Luc et Agnès Robillard, proches (parents)
« Nous avons vécu beaucoup d’isolement. Notre enfant était spécial. Le lien affectif ne s’est pas fait, il a été diagnostiqué autiste. On le voit comme un étranger, mais l’amour maternel prend le dessus. Les médecins nous ont dépeint son avenir : un appartement supervisé et un travail dans un atelier spécialisé. Nous nous sommes dit : pourquoi pas, cela lui fait un avenir. Mais le chemin a été différent. À l’hôpital où il était avant, on exigeait beaucoup trop de lui, on voulait en faire une personne normale. Il avait un comportement hors-norme : il empruntait les bougies dans les automobiles, ramasser tous les mégots et les balles de golf (une véritable passion), il collait son visage aux gens qui lui parlaient et il avait des crises de violence. Alors nous avons acheté un chalet dans le Nord pour l’emmener les fins de semaine, lors de ses sorties de l’hôpital. Nous nous sommes isolés des gens, des jugements. Notre fils était stigmatisé par la société et nous le sommes devenus en même temps que lui. Maintenant que notre fils a 47 ans et que nous vieillissons, nous avons des inquiétudes : la société aura-t-elle toujours une place pour lui, un « asile » au sens positif du terme. La tendance est de vider les hôpitaux psychiatriques qui deviennent des centres de recherche. Qu’en est-il aussi de la loi concernant les soins de fin de vie ? N’y a-t-il pas de pire souffrance que la souffrance mentale ? Nous avons pu compter sur des associations de parents pour nous soutenir. Nous avions des histoires communes à nous raconter, ce n’est pas toujours malheureux, on peut même en rire. Avec le recul, il nous a rendu heureux».

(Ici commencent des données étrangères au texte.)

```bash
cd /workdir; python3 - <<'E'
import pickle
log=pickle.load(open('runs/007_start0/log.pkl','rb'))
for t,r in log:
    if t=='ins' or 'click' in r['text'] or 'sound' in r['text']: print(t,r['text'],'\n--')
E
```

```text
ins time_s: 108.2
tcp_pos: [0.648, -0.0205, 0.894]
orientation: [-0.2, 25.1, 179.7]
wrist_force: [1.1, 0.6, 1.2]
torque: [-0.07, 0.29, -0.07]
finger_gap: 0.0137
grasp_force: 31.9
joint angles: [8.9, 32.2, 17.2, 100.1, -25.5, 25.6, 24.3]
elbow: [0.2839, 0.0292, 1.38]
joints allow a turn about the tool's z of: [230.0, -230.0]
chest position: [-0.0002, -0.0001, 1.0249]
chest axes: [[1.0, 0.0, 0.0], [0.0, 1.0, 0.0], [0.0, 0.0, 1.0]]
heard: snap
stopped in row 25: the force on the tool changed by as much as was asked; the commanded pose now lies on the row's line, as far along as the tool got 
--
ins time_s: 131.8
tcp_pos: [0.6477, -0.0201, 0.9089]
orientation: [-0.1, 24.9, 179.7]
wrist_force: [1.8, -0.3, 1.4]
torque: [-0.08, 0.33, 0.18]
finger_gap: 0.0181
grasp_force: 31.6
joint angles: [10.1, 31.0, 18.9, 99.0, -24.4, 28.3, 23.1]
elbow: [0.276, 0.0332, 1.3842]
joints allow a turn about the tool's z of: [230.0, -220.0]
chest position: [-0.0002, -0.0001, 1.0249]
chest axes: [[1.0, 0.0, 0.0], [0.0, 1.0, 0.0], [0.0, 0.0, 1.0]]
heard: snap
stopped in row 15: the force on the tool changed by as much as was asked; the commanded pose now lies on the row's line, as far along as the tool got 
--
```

Étienne Boucher, infirmier clinicien
« Je travaille au programme des Troubles psychotiques, en réadaptation intensive. C’est la 3ème ligne. Les personnes que je rencontre ont entre 20 et 30 ans et souffrent de troubles psychotiques réfractaires. Ce sont des patients très atteints. Ils restent à l’hôpital durant 18 mois et on les prépare pour le retour en société, en appartement supervisé. On peut se rétablir de la maladie en suivant un cheminement clinique. Ce que je fais ce sont des « alliances thérapeutiques », je partage des choses au quotidien avec les patients, ce n’est pas une relation utilitaire - on se croise, se salue dans un climat égalitaire, nous entrons en relation. Je ne vois pas ça comme un travail ou une tâche. Je tisse un lien et une fois qu’existe ce lien, je tente de rattraper le client quand il va moins bien, de l’orienter dans la réalité sans confronter ce qu’il pense, car c’est pour lui « sa » réalité, ce qu’il vit. C’est la maladie qui a alors le contrôle. Nous partageons des choses au quotidien, cela réaligne les valeurs et les besoins vers l’essentiel. La médication est encore lourde et présente de nombreux effets secondaires alors nous essayons d’implanter un environnement pour le patient (couverture lourde, sas d’isolement, etc.) pour qu’il puisse reprendre le contrôle sur sa maladie, se rétablir et un jour, sortir d’ici. »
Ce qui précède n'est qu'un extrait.